Unabhängig von vorstehenden Ausführungen hat die vorliegende Erinnerung auch deshalb keinen Erfolg, da jedenfalls (auch) in den abgetrennten „neuen“ Verfahren die Voraussetzungen für das Entstehen einer Gebühr gesondert erfüllt werden müssten, was hier nicht der Fall ist. Dies setzt voraus, dass der Rechtsanwalt auch nach der Abtrennung eine Tätigkeit zur Ausführung des Auftrags vorgenommen hat (OVG LSA, B.v. 1.7.2010 – 2 O 154/09, juris, Rn. 58 m.w.N.; VG Würzburg, B.v. 17.3.2015 – W 4 M 15.30130, juris, Rn. 13; VG München, B.v. 13.10.2015 – 11 M 15.4169, BeckRS 2016, 42433). Eine Art „Fortwirkung“ von vor der Verfahrenstrennung vorgenommenen Tätigkeiten gibt es dabei nicht. Diese Voraussetzungen sind jedenfalls dann nicht erfüllt, wenn die Abtrennung nach einer Teilklagerücknahme ausschließlich der gerichtsinternen, verfahrenstechnischen Abwicklung und Aussonderung und insbesondere dazu diente, das Verfahren hinsichtlich des zurückgenommenen Klagebegehrens ordnungsgemäß einzustellen und die insoweit auf den zurücknehmenden Beteiligten entfallenden Kosten (vorab und separat) berechnen zu können (HessVGH, B.v. 24.8.2012 – 3 F 1152/12 – juris Rn. 16). In dieser Konstellation ist weder das Ausgangsverfahren vollständig abgeschlossen, noch ohne Hinzutreten weiterer Gegebenheiten ein neues Verfahren mit der Folge des erneuten Entstehens von Gebührentatbeständen entstanden (HessVGH, B.v. 24.8.2012 – 3 F 1152/12 – juris Rn. 16; VG Würzburg, B.v. 17.3.2015 – W 4 M 15.30130 – juris Rn. 13; VG Würzburg, B.v. 19.07.2018 – W 1 M 18.30667; vgl. für Gerichtsgebühren BVerwG, B.v. 20.5.2008 – 4 Kst 1000/08 – juris; in diesem Sinne wohl VGH BW, Bv. 27.3.1995 – 2 S 170/95, BeckRS 2005, 27205). Die einmal entstandene Gebühr ist in diesem Falle daher auch nach der Trennung bestehen geblieben.

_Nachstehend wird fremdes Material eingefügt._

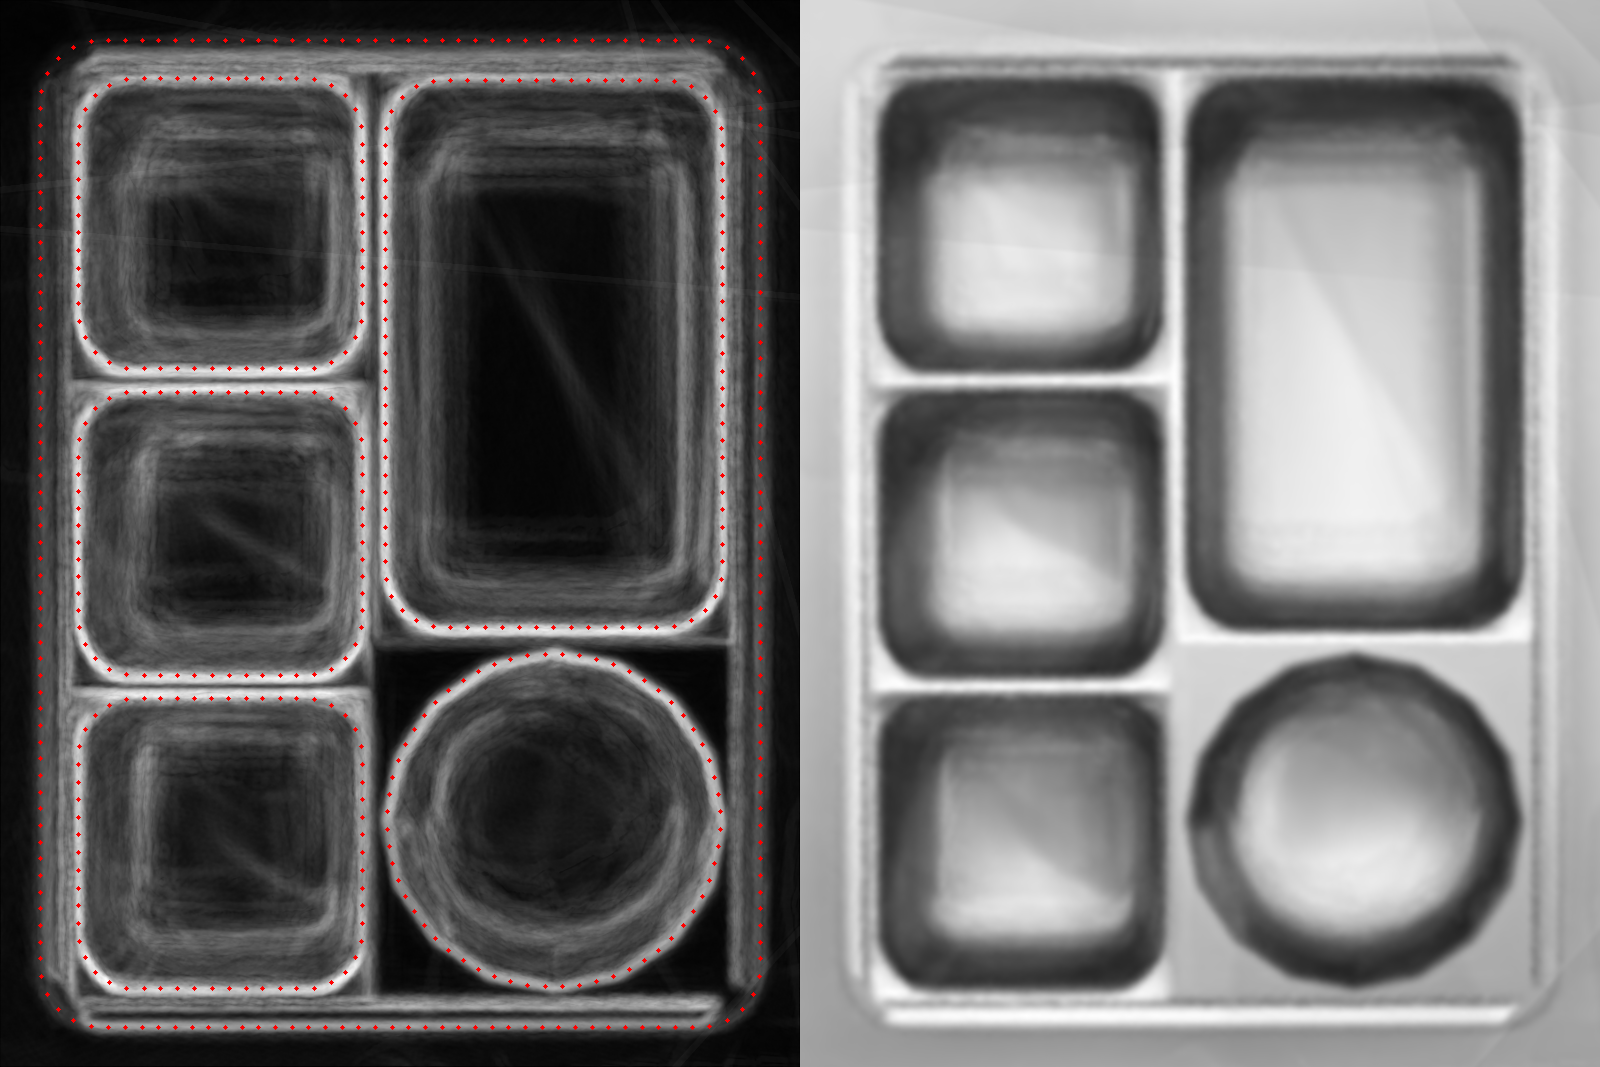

So liegt der Fall hier. Die Abtrennung diente allein der gerichtsinternen Abwicklung der Teilklagerücknahme. Durch die Abtrennung und Vergabe eines neuen Aktenzeichens war das Ausgangsverfahren nicht vollständig abgeschlossen, es erging vielmehr im Folgenden noch eine Sachentscheidung bzgl. der Zuerkennung des subsidiären Schutzstatus nach § 4 Abs. 1 AsylG durch Urteil. Nach der Abtrennung der Verfahren hinsichtlich der Anerkennung als Asylberechtigter und der Zuerkennung der Flüchtlingseigenschaft hat der Klägerbevollmächtigte keine Verfahrenshandlung in diesem (abgetrennten) Verfahren mehr vorgenommen. Auch die Übersendung des Empfangsbekenntnisses hinsichtlich des Protokolls über die mündliche Verhandlung sowie dessen ggf. erfolgte Übersendung an die Mandantschaft stellen keine als selbständig zu bewertenden Verfahrenshandlungen in dem abgetrennten „neuen“ Verfahren dar, die im abgetrennten Verfahren das Entstehen einer neuen Verfahrensgebühr begründen könnten; sie dienten vielmehr allein der Abwicklung des ursprünglichen Verfahrens (W 5 K 19.31577) (zutreffend HessVGH, B.v. 24.8.2012 – 3 F 1152/12 – juris Rn. 16; VG Würzburg, B.v. 17.3.2015 – W 4 M 15.30130 – juris Rn. 13; VG München, B.v. 13.10.2015 – 11 M 15.4169, BeckRS 2016, 42433; a.A. OLG Düsseldorf, B.v. 25.5.2009 – 24 W 28/09, BeckRS 2009, 23464; VG Magdeburg, B.v. 27.10.2010 – 9 A 60/10, BeckRS 2010, 55819).
Unter Berücksichtigung dessen ist es hier gerechtfertigt, den vor Abtrennung entstandenen und nach Abtrennung bestehen gebliebenen Gesamtstreitwert von 5.000,00 EUR entsprechend des Umfangs der Klagerücknahme mit einem Anteil von 1/2 zugrunde zu legen (vgl. OVG LSA, B.v. 1.7.2010 – 2 O 154/09 – juris Rn. 58 m.w.N.; VG Würzburg, B.v. 17.3.2015 – W 4 M 15.30130 – juris Rn. 13).
Die Erinnerung war daher mit der Kostenfolge aus § 154 Abs. 1 VwGO zurückzuweisen. Das Verfahren ist nach § 56 Abs. 2 Satz 2 RVG gebührenfrei. Kosten werden nicht erstattet (§ 66 Abs. 8 GKG entsprechend); eine Streitwertfestsetzung ist deshalb nicht erforderlich.